El Paso Internacional Cristo Redentor, una de las principales vías de conexión entre Argentina y Chile, ha sido cerrado nuevamente debido a un frente de inestabilidad que afecta las condiciones de tránsito en la alta montaña. Este cierre preventivo, que comenzó a la medianoche de este domingo, responde a las adversas condiciones climáticas que complican la circulación, principalmente en el sector argentino de la ruta. Las autoridades han tomado esta medida con el objetivo de garantizar la seguridad de los automovilistas y transportistas que utilizan esta importante arteria.
La Coordinación del Centro de Frontera ha emitido un comunicado detallando que la restricción de acceso se origina en Uspallata, del lado argentino, y Guardia Vieja, en territorio chileno. El cierre del túnel internacional se implementó de manera efectiva a partir de las 00:00 horas, con el claro propósito de resguardar la integridad de quienes transitan por la zona. Las nevadas intensas que se han registrado en los últimos días han llevado a las autoridades a considerar que las condiciones mínimas para circular no están garantizadas, tanto para vehículos particulares como para camiones de carga.
Este cierre llega en un momento crítico, coincidiendo con el inicio del otoño, una temporada en la que las condiciones meteorológicas en la cordillera suelen volverse complicadas. Tanto las autoridades argentinas como chilenas han recomendado a los viajeros que eviten iniciar desplazamientos y que se mantengan informados a través de los canales oficiales sobre la situación del paso. La comunicación de las autoridades subraya que la reabertura del cruce dependerá de la evolución de las condiciones climáticas en la región montañosa, lo que genera incertidumbre entre quienes dependen de esta ruta para sus actividades comerciales y turísticas.

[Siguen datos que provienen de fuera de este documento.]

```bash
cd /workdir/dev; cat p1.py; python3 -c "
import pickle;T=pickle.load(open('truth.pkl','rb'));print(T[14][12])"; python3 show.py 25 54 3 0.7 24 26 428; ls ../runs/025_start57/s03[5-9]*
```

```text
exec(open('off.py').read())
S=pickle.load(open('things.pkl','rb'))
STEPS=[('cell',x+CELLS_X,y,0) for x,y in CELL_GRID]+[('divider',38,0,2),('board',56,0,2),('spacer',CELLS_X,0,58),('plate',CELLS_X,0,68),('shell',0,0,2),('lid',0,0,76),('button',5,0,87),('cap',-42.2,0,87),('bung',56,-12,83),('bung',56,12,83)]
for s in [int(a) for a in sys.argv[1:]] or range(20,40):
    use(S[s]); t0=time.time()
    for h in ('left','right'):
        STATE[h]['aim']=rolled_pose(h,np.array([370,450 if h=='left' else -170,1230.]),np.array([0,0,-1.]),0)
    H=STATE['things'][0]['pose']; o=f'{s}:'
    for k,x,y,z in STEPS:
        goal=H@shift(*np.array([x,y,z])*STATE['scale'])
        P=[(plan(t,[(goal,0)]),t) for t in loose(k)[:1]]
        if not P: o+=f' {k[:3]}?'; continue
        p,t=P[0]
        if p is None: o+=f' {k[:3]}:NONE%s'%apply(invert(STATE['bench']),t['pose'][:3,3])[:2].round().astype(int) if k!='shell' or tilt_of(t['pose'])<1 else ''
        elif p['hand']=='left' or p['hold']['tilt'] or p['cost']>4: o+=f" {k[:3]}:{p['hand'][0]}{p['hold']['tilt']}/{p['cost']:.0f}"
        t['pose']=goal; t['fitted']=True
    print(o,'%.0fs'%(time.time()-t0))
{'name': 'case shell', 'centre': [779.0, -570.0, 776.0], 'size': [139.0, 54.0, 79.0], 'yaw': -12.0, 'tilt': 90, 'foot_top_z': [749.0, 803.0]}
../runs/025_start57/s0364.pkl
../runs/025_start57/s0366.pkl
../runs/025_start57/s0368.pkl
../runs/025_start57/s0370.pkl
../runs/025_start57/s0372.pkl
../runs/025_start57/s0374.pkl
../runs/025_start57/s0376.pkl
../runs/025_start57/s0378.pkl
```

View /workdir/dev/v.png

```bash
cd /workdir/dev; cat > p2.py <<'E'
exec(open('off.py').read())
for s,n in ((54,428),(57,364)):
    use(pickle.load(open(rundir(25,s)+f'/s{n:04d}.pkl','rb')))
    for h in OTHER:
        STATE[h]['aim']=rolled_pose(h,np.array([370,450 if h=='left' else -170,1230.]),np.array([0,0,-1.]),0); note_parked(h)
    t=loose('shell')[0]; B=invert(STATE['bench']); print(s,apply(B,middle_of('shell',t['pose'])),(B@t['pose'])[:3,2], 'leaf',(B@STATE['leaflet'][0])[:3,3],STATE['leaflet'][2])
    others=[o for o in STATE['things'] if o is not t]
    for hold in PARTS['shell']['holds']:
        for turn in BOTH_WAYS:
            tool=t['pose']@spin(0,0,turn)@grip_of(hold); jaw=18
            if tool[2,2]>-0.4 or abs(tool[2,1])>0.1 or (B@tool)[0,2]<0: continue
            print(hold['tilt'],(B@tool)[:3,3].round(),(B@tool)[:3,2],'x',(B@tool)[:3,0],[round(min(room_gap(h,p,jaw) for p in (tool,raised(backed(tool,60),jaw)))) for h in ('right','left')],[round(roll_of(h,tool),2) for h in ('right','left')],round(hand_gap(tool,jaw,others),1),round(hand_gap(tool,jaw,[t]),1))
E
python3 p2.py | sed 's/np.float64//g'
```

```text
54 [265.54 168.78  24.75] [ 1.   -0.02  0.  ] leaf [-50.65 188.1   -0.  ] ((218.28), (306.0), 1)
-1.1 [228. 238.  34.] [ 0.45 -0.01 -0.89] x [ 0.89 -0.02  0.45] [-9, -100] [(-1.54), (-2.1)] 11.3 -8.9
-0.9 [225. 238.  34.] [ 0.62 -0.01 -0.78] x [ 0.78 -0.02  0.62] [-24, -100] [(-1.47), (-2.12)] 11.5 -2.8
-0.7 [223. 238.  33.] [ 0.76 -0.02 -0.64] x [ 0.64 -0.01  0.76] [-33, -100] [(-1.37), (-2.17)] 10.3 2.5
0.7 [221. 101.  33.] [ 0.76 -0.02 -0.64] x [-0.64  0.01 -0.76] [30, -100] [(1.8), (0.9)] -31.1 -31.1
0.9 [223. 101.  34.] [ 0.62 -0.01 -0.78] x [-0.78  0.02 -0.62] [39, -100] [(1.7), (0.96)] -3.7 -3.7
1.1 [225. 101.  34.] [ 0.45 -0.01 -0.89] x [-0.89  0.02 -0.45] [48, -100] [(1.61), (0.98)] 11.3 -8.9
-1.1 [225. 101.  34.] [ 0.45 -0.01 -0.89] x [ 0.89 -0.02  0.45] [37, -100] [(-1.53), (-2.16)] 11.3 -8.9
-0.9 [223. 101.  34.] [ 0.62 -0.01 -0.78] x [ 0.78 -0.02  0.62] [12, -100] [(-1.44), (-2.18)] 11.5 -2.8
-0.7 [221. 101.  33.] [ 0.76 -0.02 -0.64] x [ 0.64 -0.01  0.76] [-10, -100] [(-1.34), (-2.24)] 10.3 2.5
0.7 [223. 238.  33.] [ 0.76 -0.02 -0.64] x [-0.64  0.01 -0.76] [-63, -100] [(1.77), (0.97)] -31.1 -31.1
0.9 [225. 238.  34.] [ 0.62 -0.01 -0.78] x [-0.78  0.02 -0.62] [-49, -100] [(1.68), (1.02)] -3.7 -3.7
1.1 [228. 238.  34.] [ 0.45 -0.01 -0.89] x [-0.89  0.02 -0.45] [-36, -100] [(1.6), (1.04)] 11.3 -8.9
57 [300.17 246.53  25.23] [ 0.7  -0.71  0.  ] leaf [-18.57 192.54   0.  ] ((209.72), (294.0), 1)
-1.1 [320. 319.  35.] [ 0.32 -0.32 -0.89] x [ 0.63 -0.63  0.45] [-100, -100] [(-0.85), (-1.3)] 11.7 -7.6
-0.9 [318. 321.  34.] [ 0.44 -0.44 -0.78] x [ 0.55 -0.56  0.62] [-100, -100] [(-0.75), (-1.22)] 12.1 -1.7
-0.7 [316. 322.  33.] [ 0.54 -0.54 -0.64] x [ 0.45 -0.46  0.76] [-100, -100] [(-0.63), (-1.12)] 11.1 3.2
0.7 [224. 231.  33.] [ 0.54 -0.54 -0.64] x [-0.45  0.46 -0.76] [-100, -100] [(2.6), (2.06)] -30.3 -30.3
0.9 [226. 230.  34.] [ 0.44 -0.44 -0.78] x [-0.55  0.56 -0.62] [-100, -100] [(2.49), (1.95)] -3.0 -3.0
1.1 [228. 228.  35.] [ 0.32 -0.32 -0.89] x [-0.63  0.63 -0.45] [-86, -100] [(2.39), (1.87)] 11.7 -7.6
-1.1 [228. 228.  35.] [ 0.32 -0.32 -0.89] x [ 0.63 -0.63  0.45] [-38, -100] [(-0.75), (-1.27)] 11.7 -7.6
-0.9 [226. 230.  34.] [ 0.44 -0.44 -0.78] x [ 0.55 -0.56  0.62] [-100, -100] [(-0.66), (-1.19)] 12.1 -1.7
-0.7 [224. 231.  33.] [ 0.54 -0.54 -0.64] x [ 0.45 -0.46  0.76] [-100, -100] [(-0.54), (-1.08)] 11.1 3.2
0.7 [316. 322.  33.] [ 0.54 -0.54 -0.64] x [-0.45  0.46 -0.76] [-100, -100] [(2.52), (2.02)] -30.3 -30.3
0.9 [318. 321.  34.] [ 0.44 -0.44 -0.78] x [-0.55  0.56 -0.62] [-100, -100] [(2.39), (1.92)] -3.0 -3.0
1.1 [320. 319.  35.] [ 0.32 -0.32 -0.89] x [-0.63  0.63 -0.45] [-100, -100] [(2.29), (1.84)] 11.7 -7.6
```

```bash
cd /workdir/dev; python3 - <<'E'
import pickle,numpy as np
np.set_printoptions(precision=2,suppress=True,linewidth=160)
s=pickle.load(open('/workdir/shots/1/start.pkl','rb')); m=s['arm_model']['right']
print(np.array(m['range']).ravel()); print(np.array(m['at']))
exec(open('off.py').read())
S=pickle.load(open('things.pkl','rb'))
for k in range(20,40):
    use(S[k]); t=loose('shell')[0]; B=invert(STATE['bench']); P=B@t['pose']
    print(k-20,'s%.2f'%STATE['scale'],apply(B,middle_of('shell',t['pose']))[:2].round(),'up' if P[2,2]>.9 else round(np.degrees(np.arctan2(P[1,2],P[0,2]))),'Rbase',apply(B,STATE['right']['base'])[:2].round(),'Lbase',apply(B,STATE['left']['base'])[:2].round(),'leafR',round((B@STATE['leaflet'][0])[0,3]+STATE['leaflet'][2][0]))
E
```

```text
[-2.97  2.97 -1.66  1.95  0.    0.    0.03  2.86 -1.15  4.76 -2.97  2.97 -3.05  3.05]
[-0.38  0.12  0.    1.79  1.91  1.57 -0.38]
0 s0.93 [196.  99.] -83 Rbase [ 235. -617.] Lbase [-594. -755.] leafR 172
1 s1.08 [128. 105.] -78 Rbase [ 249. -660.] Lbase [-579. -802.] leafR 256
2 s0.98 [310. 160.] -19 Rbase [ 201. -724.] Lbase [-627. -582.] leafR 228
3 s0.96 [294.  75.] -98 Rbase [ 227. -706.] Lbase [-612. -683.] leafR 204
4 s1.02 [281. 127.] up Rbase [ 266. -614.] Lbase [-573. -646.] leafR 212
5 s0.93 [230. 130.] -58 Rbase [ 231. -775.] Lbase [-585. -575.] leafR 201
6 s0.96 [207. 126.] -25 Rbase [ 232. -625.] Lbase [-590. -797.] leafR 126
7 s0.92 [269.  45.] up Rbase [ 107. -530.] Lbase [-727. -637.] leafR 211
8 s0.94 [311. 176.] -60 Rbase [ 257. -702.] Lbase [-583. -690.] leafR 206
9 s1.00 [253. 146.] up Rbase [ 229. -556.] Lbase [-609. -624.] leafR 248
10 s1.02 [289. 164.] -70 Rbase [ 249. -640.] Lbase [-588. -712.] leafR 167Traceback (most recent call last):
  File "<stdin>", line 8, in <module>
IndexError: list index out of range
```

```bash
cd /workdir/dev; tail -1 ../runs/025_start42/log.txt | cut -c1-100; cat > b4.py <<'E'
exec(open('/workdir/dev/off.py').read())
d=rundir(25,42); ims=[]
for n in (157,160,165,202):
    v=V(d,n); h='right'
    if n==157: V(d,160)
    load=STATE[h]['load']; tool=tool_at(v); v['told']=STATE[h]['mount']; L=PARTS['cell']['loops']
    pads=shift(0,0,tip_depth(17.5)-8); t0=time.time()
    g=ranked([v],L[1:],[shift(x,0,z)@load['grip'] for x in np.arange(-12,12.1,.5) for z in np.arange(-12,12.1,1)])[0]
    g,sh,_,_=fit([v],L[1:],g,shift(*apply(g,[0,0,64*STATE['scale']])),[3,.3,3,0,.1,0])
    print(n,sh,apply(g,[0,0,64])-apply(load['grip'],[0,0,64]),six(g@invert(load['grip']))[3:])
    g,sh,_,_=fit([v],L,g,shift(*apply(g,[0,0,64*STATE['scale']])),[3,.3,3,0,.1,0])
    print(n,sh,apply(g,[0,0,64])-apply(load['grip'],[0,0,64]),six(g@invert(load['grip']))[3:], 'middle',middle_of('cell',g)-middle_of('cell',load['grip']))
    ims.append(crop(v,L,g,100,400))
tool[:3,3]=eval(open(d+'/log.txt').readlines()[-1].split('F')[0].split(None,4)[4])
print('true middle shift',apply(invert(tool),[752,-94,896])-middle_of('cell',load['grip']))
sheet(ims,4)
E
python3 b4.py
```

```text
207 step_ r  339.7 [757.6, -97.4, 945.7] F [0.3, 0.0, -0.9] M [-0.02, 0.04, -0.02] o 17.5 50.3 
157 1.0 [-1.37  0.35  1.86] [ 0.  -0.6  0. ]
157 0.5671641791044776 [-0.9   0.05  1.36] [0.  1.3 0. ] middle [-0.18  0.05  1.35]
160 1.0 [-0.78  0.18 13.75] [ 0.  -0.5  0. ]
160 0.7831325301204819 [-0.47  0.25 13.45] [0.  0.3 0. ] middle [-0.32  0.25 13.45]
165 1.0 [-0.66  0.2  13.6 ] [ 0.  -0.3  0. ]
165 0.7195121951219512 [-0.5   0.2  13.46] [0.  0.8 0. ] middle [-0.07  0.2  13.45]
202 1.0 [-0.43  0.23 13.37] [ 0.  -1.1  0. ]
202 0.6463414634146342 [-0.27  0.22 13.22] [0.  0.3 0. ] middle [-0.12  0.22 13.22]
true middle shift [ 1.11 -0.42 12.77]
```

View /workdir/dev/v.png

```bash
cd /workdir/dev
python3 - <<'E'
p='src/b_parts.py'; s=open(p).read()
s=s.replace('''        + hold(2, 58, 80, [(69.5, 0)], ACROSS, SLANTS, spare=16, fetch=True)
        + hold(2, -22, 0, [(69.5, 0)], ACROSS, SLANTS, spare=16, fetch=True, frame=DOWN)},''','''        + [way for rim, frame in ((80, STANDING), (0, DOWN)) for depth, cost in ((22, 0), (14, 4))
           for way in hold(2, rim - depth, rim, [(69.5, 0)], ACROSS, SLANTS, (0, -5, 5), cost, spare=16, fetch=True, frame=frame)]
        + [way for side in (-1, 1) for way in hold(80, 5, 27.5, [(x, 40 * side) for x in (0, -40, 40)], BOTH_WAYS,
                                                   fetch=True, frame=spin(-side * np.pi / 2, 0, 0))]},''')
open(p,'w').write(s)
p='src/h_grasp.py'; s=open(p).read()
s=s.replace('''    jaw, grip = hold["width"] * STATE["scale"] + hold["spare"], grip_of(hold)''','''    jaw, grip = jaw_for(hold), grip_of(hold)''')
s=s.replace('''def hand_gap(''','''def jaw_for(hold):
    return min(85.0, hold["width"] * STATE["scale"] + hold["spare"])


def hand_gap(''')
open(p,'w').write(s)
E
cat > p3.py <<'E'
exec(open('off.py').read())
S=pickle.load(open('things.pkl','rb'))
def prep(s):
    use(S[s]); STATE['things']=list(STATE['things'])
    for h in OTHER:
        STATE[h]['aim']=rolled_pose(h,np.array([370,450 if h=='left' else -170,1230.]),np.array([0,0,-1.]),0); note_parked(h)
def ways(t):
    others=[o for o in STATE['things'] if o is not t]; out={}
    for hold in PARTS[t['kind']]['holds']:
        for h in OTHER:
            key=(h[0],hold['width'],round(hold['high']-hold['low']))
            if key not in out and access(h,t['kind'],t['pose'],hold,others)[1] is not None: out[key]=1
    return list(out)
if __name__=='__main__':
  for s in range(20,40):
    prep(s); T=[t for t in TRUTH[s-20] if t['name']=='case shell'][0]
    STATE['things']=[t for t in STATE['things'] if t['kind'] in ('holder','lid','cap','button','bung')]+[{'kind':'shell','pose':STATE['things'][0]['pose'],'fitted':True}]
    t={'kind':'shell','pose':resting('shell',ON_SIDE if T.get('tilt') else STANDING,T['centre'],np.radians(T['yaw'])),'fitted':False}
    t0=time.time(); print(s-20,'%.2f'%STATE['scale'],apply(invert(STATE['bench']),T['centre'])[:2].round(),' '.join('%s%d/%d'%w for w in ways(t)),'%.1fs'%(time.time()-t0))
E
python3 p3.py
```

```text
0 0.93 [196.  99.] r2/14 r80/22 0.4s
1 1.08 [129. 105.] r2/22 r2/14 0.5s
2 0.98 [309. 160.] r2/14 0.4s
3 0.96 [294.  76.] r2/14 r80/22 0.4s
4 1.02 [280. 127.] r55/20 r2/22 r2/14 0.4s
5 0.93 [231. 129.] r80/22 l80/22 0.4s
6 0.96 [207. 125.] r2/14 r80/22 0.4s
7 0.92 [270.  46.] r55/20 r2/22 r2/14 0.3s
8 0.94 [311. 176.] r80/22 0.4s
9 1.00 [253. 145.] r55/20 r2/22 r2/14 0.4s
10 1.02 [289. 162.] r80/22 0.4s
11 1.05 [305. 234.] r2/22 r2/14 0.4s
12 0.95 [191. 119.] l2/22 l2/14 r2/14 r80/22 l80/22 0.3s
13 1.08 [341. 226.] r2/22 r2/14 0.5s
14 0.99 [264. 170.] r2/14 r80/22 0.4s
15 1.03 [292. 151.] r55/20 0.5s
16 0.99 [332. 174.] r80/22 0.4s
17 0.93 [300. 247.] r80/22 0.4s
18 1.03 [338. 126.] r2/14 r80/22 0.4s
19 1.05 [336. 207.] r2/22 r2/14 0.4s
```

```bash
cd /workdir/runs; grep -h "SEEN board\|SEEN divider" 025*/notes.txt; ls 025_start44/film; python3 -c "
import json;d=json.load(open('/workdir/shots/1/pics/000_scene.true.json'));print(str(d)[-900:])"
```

Cabe recordar que el Paso Cristo Redentor había estado cerrado previamente el viernes y había experimentado una breve apertura el sábado. Durante esa ventana de tiempo, el paso se habilitó a partir de las 9:00, tras un cierre por inestabilidad climática que había afectado principalmente al lado chileno, debido a fuertes lluvias que se anticipaban. En esa ocasión, se estimó que las precipitaciones podían alcanzar hasta 40 milímetros en la noche, lo que había llevado a las autoridades a cerrar el acceso.
El sábado, cuando el paso estuvo operativo, el flujo vehicular se restableció en ambos sentidos, aunque se registraron demoras significativas en la aduana chilena, donde los tiempos de espera para los automóviles superaron las dos horas en los momentos de mayor afluencia. A pesar de que en el lado argentino no se reportaron demoras destacables en la zona de Roque Carranza, la reapertura resultó ser temporal, ya que las previsiones meteorológicas pronosticaban lluvias intensas y posibles tormentas, especialmente para la madrugada del domingo, lo que llevó a un nuevo cierre.
Desde las autoridades se ha hecho énfasis en la importancia de consultar fuentes oficiales y de posponer cualquier viaje hasta que las condiciones mejoren. El Paso Internacional Cristo Redentor es fundamental para el intercambio entre Argentina y Chile, y su cierre prolongado impacta en diversos sectores, desde el comercio hasta el turismo. Mientras tanto, la situación sigue siendo monitoreada de cerca, a la espera de una mejora en las condiciones climáticas que permita la reanudación del tránsito por esta vital ruta internacional.